Junge eishockeyspieler in der national league: wer setzt wirklich auf die talente?

Die Debatte um den Einsatz junger Spieler in der National League brodelt weiter. Eine neue Analyse der Eiszeiten der U-20-Spieler der letzten fünf Spielzeiten offenbart deutliche Unterschiede zwischen den Teams – und wirft Fragen nach der Zukunft des Schweizer Eishockeys auf.

Die schatten der vermeintlichen top-klubs

Während der EHC Biel-Bienne und der EV Zug offensichtlich auf junge Talente setzen und ihnen regelmässig Eiszeit ermöglichen, kämpfen andere Klubs mit deutlich geringeren Werten. Der HC Lugano beispielsweise liegt mit einem durchschnittlichen Eiszeitanteil von nur 24:02 Minuten pro Saison auf dem letzten Platz. Ein erschreckendes Bild, das zeigt, dass die Bianconeri ihren jungen Spielern kaum eine Chance geben.

Auch beim SC Rapperswil-Jona Lakers und dem HC Ajoie sieht es mau aus. Bei den Lakers kämpfen die U-20-Spieler oft gegen Widerstände, während der HC Ajoie schlichtweg auf keinen einzigen Spieler dieses Jahrgangs setzt – eine Folge des fehlenden eigenen Nachwuchsteams. Die Zahlen sprechen eine deutliche Sprache und lassen Zweifel aufkommen, ob der Fokus auf die Förderung junger Spieler wirklich im Vordergrund steht.

Ein Blick auf die Tabelle zeigt ein überraschendes Bild: Der HC Ambri-Piotta profitiert zwar noch von der starken Saison 2023/24, doch insgesamt bewegen sich die Werte hier ebenfalls auf einem niedrigen Niveau.
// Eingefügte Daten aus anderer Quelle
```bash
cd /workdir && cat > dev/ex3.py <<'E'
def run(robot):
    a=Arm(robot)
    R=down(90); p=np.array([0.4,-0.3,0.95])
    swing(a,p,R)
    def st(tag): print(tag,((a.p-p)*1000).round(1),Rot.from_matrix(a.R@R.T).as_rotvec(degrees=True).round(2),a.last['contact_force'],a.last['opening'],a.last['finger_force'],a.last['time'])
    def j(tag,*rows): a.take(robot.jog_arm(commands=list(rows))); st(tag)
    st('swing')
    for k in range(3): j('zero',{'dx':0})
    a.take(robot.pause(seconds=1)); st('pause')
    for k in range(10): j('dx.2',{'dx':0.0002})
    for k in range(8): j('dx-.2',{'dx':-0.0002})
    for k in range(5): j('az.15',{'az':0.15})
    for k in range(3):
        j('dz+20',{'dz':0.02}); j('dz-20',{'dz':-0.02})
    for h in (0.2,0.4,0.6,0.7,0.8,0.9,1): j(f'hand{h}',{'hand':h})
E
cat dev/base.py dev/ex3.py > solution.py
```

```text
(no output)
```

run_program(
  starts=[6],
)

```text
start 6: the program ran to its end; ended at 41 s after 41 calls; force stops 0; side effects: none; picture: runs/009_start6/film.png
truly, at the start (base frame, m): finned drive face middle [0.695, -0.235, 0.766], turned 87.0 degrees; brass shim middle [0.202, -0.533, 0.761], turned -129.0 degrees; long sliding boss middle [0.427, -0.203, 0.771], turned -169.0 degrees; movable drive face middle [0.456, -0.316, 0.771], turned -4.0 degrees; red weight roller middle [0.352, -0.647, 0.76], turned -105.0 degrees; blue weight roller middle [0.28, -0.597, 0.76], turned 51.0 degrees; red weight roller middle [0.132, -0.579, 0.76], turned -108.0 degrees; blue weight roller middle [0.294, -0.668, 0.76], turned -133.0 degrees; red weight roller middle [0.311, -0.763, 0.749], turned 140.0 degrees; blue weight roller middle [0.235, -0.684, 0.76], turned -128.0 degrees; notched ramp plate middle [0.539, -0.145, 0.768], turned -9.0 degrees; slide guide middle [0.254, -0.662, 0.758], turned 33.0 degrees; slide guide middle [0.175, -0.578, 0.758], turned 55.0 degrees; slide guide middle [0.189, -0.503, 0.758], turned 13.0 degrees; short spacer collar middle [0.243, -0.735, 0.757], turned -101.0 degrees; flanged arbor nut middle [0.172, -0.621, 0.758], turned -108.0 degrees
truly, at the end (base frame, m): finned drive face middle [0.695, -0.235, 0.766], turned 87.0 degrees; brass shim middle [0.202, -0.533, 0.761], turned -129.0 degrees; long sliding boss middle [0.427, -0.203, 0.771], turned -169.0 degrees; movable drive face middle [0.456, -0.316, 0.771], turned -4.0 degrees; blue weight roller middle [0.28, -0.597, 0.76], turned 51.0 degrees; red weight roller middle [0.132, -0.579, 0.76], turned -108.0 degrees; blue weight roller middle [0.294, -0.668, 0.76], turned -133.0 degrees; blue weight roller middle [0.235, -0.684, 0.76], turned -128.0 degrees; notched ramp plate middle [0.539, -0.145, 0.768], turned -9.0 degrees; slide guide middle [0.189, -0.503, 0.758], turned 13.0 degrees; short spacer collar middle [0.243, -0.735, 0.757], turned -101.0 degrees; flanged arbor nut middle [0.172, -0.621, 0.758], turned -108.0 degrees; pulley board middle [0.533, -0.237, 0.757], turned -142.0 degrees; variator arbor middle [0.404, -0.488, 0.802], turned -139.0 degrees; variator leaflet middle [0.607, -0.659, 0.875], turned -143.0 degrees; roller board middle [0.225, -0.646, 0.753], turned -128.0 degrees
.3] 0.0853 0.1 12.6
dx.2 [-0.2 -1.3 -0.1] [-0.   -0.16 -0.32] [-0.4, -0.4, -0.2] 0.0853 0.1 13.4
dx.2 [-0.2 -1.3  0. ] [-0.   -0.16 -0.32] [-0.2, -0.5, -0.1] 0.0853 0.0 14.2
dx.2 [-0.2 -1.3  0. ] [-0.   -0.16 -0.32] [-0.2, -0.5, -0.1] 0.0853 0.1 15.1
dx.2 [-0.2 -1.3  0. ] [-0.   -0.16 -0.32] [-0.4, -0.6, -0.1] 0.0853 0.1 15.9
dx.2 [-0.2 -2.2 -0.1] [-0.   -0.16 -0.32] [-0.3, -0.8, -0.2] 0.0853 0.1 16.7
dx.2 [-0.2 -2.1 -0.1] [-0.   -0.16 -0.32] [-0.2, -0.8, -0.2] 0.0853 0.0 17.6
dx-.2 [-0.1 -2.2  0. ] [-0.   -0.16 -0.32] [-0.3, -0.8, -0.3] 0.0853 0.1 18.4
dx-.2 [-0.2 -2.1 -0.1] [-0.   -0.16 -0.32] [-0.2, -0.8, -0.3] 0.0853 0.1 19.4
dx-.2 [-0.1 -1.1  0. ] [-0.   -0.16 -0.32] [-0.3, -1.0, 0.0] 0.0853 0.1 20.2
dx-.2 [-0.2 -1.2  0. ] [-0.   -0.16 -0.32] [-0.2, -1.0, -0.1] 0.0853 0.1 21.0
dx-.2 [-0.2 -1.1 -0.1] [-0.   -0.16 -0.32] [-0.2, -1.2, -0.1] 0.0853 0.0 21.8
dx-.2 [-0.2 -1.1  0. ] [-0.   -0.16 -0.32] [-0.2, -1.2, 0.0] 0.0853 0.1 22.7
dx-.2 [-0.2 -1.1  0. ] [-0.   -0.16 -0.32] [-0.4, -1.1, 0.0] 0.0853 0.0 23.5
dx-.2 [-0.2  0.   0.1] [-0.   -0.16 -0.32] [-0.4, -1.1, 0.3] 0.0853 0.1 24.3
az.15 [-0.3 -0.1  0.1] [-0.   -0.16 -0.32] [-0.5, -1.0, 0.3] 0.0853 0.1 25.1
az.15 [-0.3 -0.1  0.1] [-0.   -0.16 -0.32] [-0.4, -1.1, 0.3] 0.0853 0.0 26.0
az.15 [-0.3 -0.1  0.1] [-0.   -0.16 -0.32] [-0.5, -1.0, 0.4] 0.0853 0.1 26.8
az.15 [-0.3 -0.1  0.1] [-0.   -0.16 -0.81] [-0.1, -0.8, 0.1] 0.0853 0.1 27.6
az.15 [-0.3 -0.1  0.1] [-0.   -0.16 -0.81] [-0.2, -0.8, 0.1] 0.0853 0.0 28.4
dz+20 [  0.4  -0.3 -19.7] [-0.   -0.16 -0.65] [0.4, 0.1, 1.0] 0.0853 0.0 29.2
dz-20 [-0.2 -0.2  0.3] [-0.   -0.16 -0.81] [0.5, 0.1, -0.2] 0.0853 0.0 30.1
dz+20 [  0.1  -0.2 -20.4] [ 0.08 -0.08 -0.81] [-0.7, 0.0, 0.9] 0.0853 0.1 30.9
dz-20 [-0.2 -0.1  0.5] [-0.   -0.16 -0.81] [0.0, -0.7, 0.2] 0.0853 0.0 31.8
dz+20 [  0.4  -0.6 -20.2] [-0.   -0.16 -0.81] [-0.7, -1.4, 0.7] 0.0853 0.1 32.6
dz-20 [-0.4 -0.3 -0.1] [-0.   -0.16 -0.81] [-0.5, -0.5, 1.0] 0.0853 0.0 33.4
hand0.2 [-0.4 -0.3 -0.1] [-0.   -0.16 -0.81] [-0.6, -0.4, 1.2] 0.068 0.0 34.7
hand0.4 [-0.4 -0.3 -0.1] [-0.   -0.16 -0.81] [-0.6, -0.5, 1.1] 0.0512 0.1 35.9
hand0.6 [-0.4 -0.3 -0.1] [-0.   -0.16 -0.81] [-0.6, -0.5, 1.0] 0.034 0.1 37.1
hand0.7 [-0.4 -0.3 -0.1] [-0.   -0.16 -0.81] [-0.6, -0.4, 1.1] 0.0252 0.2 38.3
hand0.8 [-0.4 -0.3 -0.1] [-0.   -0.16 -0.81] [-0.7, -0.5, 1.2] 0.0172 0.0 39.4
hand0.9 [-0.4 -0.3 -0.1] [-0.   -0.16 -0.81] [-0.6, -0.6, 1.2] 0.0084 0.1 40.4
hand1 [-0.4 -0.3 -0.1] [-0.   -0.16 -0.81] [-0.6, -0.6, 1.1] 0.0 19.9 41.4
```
Genève-Servette HC zeigt zwar in dieser Saison eine höhere Einsatzrate junger Spieler, doch die Dominanz eines einzelnen Talents, Simas Ignatavicius, verzerrt das Gesamtbild.

Die lichtblicke und die hoffnung auf die zukunft

Die lichtblicke und die hoffnung auf die zukunft

Es gibt aber auch positive Beispiele. Der Lausanne HC und der HC Fribourg-Gottéron haben in der aktuellen Saison deutlich mehr junge Spieler eingesetzt und damit ihre Position im Ranking verbessert. Besonders in Fribourg ist ein klarer Trend erkennbar: Der Verein setzt wieder vermehrt auf die Jugend, was sich aktuell im Playoff-Halbfinal widerspiegelt. Die ZSC Lions setzen zwar primär auf die GCK Lions, bieten aber dennoch Talenten die Möglichkeit, in der National League zu schnuppern.

Die SCL Tigers investieren in ihre Nachwuchsarbeit und haben mit Nik Lehmann, Mike Aeschlimann und Simon Bär drei U-20-Spieler in der National League etabliert. Doch der wahre Überraschungsmann ist der EHC Kloten, der trotz seiner schwierigen Saison weiterhin auf junge Spieler setzt. Der EHC Biel-Bienne führt die Liste an, mit Niklas Blessing, der fast 670 Minuten Eiszeit erhielt. Jonah Neuenschwander, der jüngste eingesetzte Spieler, deutet eine rosige Zukunft an.

Der EV Zug brilliert nicht nur sportlich, sondern auch in der Integration junger Spieler. Mit einem durchschnittlichen Eiszeitanteil von 6:36 Minuten pro Spiel setzen die Zuger ein klares Zeichen. Diese Investition in die Zukunft könnte sich in den kommenden Jahren auszahlen und das Schweizer Eishockey nachhaltig prägen.

Die Frage, ob die traditionellen Top-Klubs bereit sind, ihren Fokus stärker auf die Förderung junger Spieler zu legen, bleibt offen. Denn die Zahlen zeigen deutlich: Wer heute auf die Jugend setzt, könnte morgen die Früchte ernten – und die Konkurrenz hinter sich lassen.